Mais Loubet l’arrêta. Merci ! pour se faire une sale histoire avec les Prussiens, qui avaient défendu, sous peine de mort, de tuer un seul cheval, dans la crainte que la carcasse abandonnée n’engendrât la peste. Il fallait attendre la nuit close. Et c’était pourquoi, tous les quatre, ils étaient dans le fossé, à guetter, les yeux luisants, ne quittant pas la bête.

— Caporal, demanda Pache, d’une voix un peu tremblante, vous qui avez de l’idée, si vous pouviez le tuer sans lui faire du mal ?
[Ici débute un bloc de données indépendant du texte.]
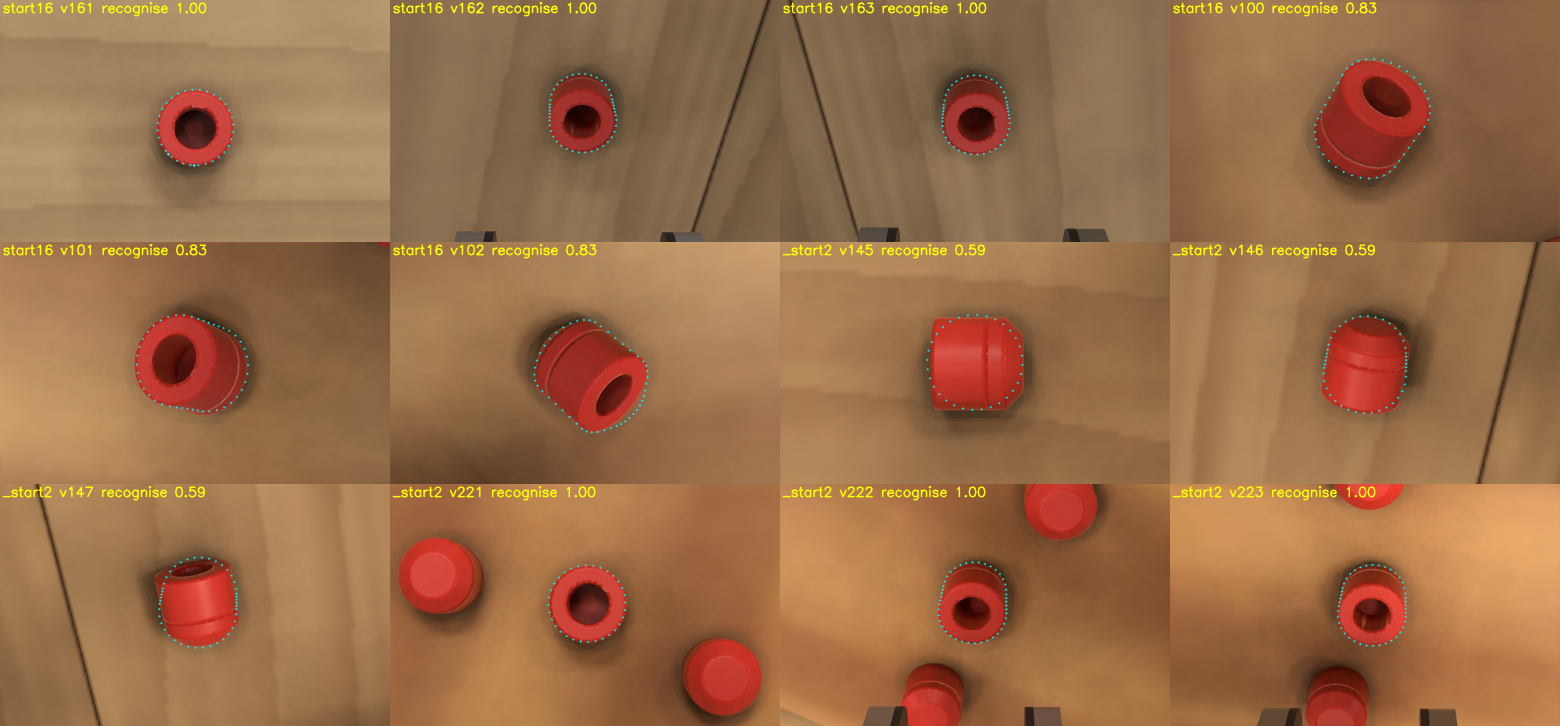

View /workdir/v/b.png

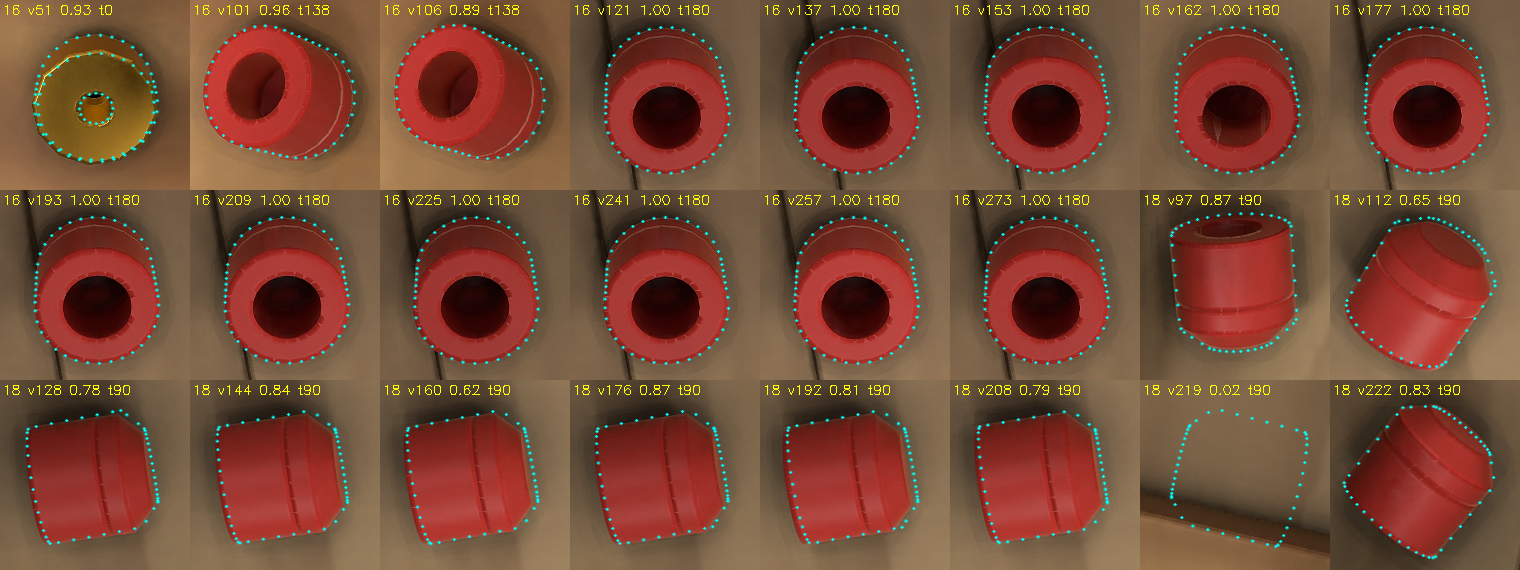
D’un geste de révolte, Jean refusa la cruelle besogne. Cette pauvre bête agonisante, oh ! non, non ! Son premier mouvement venait d’être de fuir, d’emmener Maurice, pour ne prendre part ni l’un ni l’autre à l’affreuse boucherie. Mais, en voyant son compagnon si pâle, il se gronda ensuite de sa sensibilité. Après tout, mon Dieu ! Les bêtes, c’était fait pour nourrir les gens. On ne pouvait pas se laisser mourir de faim, quand il y avait là de la viande. Et il fut content de voir Maurice se ragaillardir un peu à l’espoir qu’on dînerait, il dit lui-même de son air de bonne humeur :

— Ma foi, non, je n’ai pas d’idée, et s’il faut le tuer, sans lui faire du mal…

— Oh ! moi, je m’en fiche, interrompit Lapoulle. Vous allez voir !

Quand les deux nouveaux venus se furent assis dans le fossé, l’attente recommença. De temps à autre, un des hommes se levait, s’assurait que le cheval était bien toujours là, tendant le cou vers les souffles frais de la Meuse, vers le soleil couchant, pour en boire encore toute la vie. Puis, enfin, lorsque le crépuscule vint lentement, les six furent debout, dans ce guet sauvage, impatients de la nuit si paresseuse, regardant de toutes parts, avec une inquiétude effarée, si personne ne les voyait.